Mit den gefälschten Schmink-Bildern erreicht der Propagandakrieg jetzt einen neuen Höhepunkt: Bislang stellten die PR-Abteilungen der Hamas angebliche Wunden der eigenen Bevölkerung zur Schau, jetzt zeigen sie das angebliche Bilderfälschen des Gegners, es handelt sich also um eine Fälschung von Fälschungen. Israel wird so exakt jener Methode beschuldigt, deren man sich selber bedient.
Fälschungen von Fälschungen: Der Propagandakrieg hat einen neuen Höhepunkt erreicht
Auch Fälschungen, die Kreml-Propagandisten im Staatsfernsehen und im Internet verbreiten, haben sich in den vergangenen Monaten ins Bizarre gesteigert.
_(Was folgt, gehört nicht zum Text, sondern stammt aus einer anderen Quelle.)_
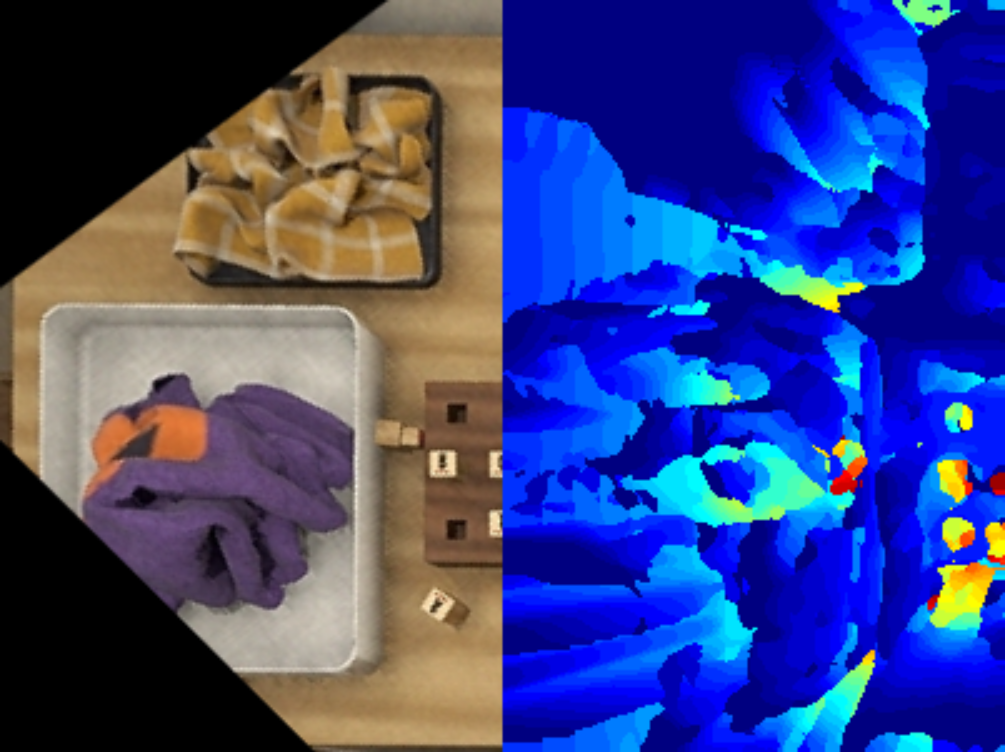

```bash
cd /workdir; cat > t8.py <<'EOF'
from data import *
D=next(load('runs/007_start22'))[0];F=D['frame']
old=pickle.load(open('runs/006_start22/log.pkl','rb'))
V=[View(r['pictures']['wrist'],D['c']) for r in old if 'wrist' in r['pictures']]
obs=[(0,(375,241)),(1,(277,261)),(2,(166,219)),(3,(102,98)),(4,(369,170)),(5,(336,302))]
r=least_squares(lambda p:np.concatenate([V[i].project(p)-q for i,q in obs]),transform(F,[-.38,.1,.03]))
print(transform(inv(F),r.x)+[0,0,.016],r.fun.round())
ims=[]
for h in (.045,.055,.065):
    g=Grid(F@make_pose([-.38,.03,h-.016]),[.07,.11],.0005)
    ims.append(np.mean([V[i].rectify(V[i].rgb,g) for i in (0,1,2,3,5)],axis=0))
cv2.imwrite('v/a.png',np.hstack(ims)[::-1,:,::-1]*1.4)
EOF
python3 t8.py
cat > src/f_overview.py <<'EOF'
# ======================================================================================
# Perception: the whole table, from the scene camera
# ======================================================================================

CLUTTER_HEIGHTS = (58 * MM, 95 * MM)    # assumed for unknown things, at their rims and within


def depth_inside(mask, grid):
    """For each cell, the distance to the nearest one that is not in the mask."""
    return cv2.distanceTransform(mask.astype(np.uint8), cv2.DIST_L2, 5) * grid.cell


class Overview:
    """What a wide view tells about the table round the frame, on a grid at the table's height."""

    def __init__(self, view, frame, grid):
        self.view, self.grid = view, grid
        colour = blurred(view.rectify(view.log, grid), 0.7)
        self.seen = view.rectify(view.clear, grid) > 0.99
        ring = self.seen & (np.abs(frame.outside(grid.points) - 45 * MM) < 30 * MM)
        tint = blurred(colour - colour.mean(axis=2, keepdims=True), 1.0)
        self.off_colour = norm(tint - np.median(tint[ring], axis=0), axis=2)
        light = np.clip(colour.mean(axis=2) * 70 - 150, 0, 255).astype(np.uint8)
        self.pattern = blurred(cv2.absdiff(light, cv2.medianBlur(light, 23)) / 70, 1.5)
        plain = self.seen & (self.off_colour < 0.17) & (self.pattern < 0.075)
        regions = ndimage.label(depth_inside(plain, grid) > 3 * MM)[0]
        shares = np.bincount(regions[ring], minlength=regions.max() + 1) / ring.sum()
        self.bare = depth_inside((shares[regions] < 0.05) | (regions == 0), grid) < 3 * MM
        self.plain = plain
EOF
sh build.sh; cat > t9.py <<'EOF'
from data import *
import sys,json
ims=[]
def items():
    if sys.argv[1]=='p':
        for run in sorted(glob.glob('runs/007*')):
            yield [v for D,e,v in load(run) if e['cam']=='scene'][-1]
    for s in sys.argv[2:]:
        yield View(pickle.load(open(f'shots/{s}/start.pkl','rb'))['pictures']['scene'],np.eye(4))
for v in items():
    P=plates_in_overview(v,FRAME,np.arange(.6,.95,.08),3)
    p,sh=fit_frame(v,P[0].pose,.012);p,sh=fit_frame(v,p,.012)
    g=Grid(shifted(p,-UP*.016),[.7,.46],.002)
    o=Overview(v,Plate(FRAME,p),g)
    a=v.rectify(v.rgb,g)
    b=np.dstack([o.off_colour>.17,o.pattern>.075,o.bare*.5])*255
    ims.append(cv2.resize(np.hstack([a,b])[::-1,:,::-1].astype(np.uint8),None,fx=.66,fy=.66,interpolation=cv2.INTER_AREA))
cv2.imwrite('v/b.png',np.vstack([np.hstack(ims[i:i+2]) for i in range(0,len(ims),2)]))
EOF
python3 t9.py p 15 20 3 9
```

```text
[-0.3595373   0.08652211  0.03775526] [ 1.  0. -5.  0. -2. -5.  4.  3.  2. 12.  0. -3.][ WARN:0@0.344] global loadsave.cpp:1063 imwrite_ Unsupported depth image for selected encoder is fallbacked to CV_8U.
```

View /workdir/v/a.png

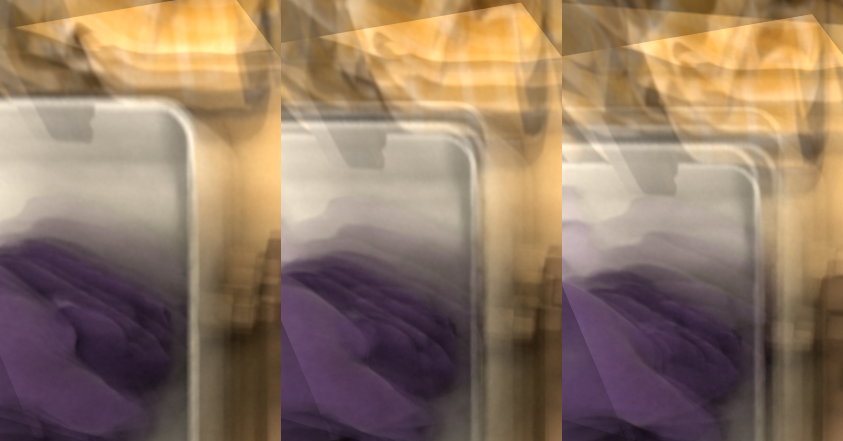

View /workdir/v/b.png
Anfang März, kurz vor dem Referendum auf der Krim, zeigte der Zentralsender Perwij Kanal noch eine Autoschlange vor dem Grenzübergang Shehyni. Die Aufnahmen sollten einen Bericht über einen wachsenden Strom ukrainischer Flüchtlinge nach Russland bebildern, von 600 000 Flüchtlingen war die Rede. Es reicht, "Shehyni" zu googeln, um zu erfahren, dass der Grenzübergang sich an der ukrainisch-polnischen Grenze befindet.
Zuletzt wurde dem russischen Publikum eine Version der MH17-Tragödie präsentiert, wonach die Passagiere der abgeschossenen Boeing bereits vor dem Abflug alle tot waren. Diese Version wurde vom Separatistenführer Igor Strelkow in Umlauf gebracht und von Hobbyjournalisten zurechtrecherchiert. Laut superomsk.ru, einer behördlich lizenzierten Nachrichtenagentur mit Sitz im sibirischen Omsk, hätten amerikanische Geheimdienste die Boeing mit Leichen vollgestopft und über der Ukraine abgeschossen.
Der Moskauer Historiker und Publizist Nikolaj Swanidse vermutet, dass der Kreml diesen Propagandakrieg verlieren wird. Denn einerseits erzähle Putin im Westen, Russland würde keine Separatisten unterstützen, und andererseits müsse er dem Publikum zu Hause immer weitere Beweise für das Gegenteil liefern. "Man kann sich nicht entzweien, und es klappt auch nicht."